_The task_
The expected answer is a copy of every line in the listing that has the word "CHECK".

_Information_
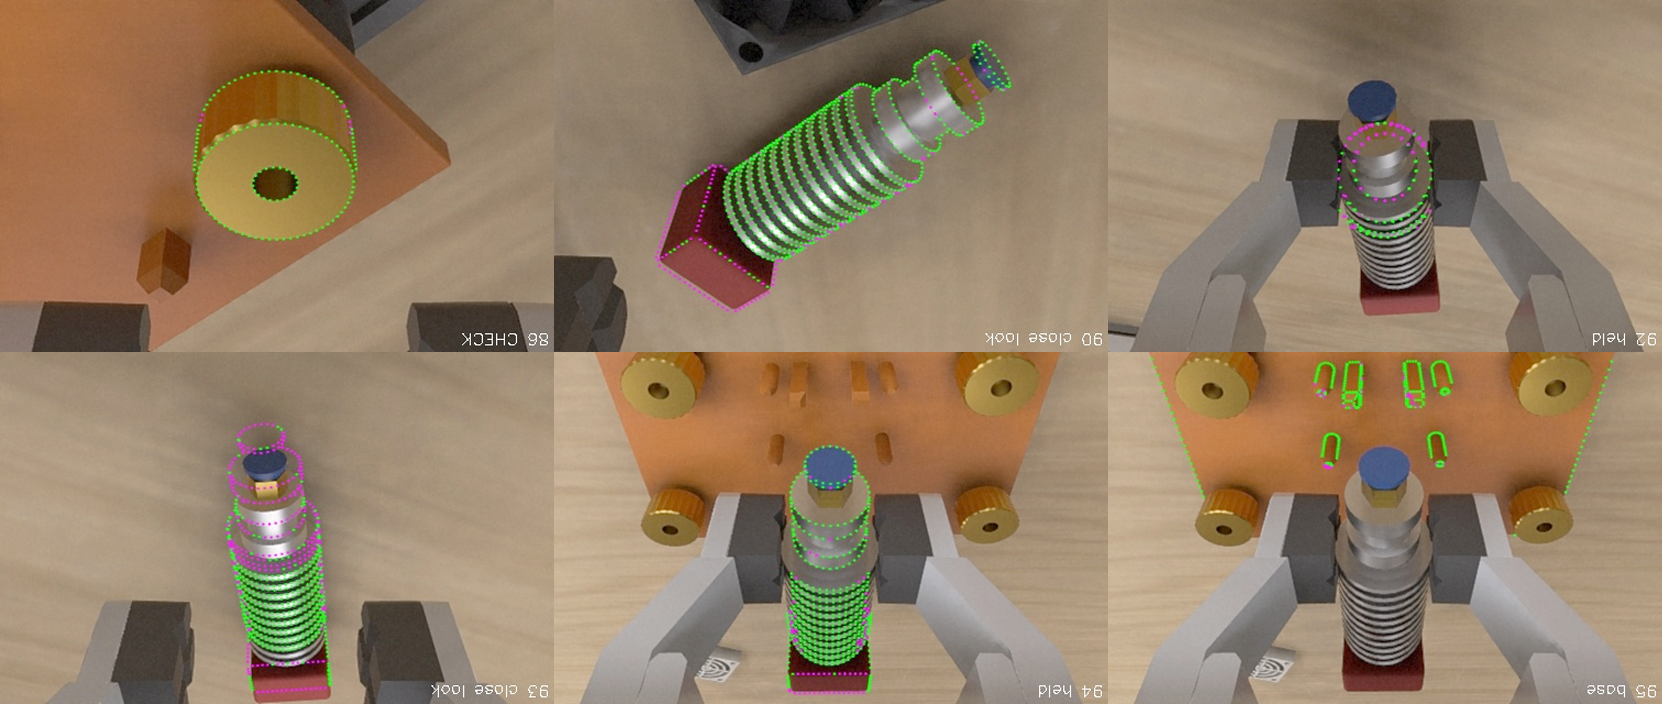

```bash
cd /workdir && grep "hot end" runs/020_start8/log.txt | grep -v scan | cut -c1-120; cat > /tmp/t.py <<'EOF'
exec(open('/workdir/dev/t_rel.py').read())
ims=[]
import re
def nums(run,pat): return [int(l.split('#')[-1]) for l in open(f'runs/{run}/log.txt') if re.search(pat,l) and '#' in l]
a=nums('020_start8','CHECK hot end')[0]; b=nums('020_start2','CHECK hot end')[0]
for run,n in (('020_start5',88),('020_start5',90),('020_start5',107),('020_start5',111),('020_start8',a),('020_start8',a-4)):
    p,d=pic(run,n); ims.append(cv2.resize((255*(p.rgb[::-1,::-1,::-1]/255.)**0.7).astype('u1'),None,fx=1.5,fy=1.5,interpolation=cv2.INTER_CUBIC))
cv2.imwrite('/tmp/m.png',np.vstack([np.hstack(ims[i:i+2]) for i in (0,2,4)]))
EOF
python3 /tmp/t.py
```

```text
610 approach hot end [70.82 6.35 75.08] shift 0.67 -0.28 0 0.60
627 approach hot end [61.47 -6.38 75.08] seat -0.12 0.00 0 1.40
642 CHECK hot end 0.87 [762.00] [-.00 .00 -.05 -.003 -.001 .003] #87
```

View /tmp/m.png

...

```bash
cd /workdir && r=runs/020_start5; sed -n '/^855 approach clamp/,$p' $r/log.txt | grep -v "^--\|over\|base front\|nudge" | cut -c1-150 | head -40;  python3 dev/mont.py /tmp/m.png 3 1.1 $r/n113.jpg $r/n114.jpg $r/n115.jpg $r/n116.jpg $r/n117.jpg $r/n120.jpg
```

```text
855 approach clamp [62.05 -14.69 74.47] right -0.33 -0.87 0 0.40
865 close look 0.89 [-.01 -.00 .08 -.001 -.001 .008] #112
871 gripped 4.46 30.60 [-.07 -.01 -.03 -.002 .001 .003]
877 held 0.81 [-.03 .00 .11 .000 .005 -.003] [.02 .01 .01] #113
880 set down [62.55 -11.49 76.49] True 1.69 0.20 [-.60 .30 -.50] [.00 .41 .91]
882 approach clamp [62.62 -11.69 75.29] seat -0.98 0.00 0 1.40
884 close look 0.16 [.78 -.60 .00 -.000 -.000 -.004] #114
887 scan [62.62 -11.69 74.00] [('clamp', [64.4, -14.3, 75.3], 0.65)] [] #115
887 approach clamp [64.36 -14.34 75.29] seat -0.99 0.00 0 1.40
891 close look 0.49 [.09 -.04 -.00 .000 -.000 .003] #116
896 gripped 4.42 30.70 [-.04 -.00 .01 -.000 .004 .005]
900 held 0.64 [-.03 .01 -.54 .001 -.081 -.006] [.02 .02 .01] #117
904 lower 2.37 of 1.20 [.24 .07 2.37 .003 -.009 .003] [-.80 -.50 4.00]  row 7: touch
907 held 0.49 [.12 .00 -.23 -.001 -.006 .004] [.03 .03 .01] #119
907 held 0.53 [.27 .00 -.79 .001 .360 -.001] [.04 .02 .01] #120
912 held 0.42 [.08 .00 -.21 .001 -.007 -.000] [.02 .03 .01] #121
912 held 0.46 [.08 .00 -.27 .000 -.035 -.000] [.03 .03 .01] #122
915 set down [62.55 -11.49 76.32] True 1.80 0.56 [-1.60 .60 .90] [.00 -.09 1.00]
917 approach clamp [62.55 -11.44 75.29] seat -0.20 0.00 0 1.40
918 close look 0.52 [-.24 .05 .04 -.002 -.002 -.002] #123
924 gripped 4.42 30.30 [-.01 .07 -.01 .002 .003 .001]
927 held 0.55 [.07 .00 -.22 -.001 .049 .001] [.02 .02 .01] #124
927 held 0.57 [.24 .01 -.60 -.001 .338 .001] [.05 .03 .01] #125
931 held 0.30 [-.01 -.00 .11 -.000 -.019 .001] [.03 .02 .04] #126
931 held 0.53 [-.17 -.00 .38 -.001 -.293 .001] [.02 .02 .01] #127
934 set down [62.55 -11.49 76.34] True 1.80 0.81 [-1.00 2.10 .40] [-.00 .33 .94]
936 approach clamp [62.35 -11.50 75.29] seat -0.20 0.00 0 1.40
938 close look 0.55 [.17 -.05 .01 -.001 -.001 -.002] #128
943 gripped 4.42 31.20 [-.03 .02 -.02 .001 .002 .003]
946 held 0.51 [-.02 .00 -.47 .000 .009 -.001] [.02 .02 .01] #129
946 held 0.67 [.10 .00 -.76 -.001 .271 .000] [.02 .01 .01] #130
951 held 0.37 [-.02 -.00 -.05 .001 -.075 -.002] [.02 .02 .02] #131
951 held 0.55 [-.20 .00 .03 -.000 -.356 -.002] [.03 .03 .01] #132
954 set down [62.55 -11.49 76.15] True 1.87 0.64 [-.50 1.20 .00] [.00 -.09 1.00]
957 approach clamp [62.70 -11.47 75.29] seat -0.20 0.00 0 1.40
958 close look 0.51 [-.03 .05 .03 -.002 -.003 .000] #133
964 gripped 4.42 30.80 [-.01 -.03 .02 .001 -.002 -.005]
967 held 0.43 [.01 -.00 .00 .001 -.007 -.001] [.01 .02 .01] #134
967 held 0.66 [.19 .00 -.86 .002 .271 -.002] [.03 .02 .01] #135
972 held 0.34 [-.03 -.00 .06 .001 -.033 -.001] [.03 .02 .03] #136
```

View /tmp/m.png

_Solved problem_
a=nums('020_start8','CHECK hot end')[0]; b=nums('020_start2','CHECK hot end')[0]
642 CHECK hot end 0.87 [762.00] [-.00 .00 -.05 -.003 -.001 .003] #87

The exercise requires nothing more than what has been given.